Canada Weighing How Best to Invest in Bombardier, Bains Says

  • Innovation Minister considering all options in aid request
  • CEO confident both sides can reach ‘win-win’ agreement

Canada is considering different ways to provide a cash injection to struggling manufacturer Bombardier Inc., with Innovation Minister Navdeep Bains saying it’s now a matter of how -- not if -- an aid package can be delivered.

The government is prepared to invest in the firm and is considering all its options, including a direct equity stake, a loan or a repayable grant, so long as the company can demonstrate it has a long-term plan and that it’s committed to keeping jobs and conducting research within Canada, Bains said Wednesday in Ottawa.

“Bombardier’s a key anchor firm. So it’s not a matter of if we will invest, it’s how,” he said in an interview with Bloomberg TV Canada’s Amanda Lang, before acknowledging his phrasing is new. “What it says is a clear direction. We’re committed to the sector, we’re committed to the company. But we also want to be responsible about how we deploy Canadian taxpayers’ money.”

Bombardier shares rose C$0.04 to $1.77, or 2 percent, as of 3:58 p.m. Toronto time on Wednesday. The widely held shares are up about 31 percent through 2016, though have fallen in recent months from a July 12 high of C$2.16.

CEO Confident

The Montreal-based company formally sought $1 billion in federal aid nearly a year ago and the two sides have been locked in a standoff since then over corporate governance concessions.

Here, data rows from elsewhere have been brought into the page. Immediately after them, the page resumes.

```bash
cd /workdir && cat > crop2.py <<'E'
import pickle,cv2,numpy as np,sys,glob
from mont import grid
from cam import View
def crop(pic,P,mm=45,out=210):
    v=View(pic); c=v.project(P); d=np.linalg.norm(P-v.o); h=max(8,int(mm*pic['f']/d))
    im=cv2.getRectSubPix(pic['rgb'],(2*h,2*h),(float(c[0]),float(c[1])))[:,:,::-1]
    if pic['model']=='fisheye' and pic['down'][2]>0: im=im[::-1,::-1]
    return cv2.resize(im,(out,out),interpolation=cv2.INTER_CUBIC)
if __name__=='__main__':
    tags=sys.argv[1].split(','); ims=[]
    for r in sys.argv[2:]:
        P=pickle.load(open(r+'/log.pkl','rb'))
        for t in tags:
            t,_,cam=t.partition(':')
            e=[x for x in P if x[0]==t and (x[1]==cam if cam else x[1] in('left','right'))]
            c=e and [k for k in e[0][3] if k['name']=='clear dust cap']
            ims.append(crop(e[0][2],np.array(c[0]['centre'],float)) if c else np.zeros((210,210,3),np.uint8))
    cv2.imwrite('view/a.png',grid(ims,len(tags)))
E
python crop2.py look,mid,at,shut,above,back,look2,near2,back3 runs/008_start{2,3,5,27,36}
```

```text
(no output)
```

That proposal involved a direct investment by both the federal and provincial government, though the latter has since finalized its own investment.

Bombardier President and Chief Executive Officer Alain Bellemare, speaking to reporters Wednesday in Ottawa at the Public Policy Forum conference, said he was confident the two sides can reach a “win-win” agreement on an aid package.

“It has to make sense for the government and for Bombardier as well,” he said. A federal investment would give added confidence to Bombardier customers and to the market overall, he said. Asked about the change in phrasing from Bains, Bellemare said “aerospace is a very critical industry for Canada, that is what you can read into this.”

‘Future Success’

Canada doesn’t “want to get a deal done for the sake of getting a deal done,” Bains said earlier Wednesday. He added that government officials met with the company Tuesday in Montreal, where he announced C$54 million ($41 million) in funding for a Bombardier-led consortium of firms and academic institutions developing new aircraft technology.

“It’s about how do we focus on the future success of the company, which is so critical to the success of the aerospace sector,” Bains said.

The minister said Canada is “willing to make the investment as long as it translates into the sector growing, as long as it translates into more jobs and more” research and development, and provided he is convinced the company has “a robust plan for long-term success,” including keeping the head office in Canada.

Bains has said job guarantees are a major issue in “very fluid” negotiations. In exchange for aid, the federal government was seeking to dismantle the dual-class share structure that allows the founding families to control the company with only a minority stake. Bombardier rejected that proposal and has said it doesn’t intend to change its share structure.

The government of Quebec, which finalized its investment in Bombardier’s C Series project in June, wants Bains and Prime Minister Justin Trudeau to make a decision on federal aid as soon as possible.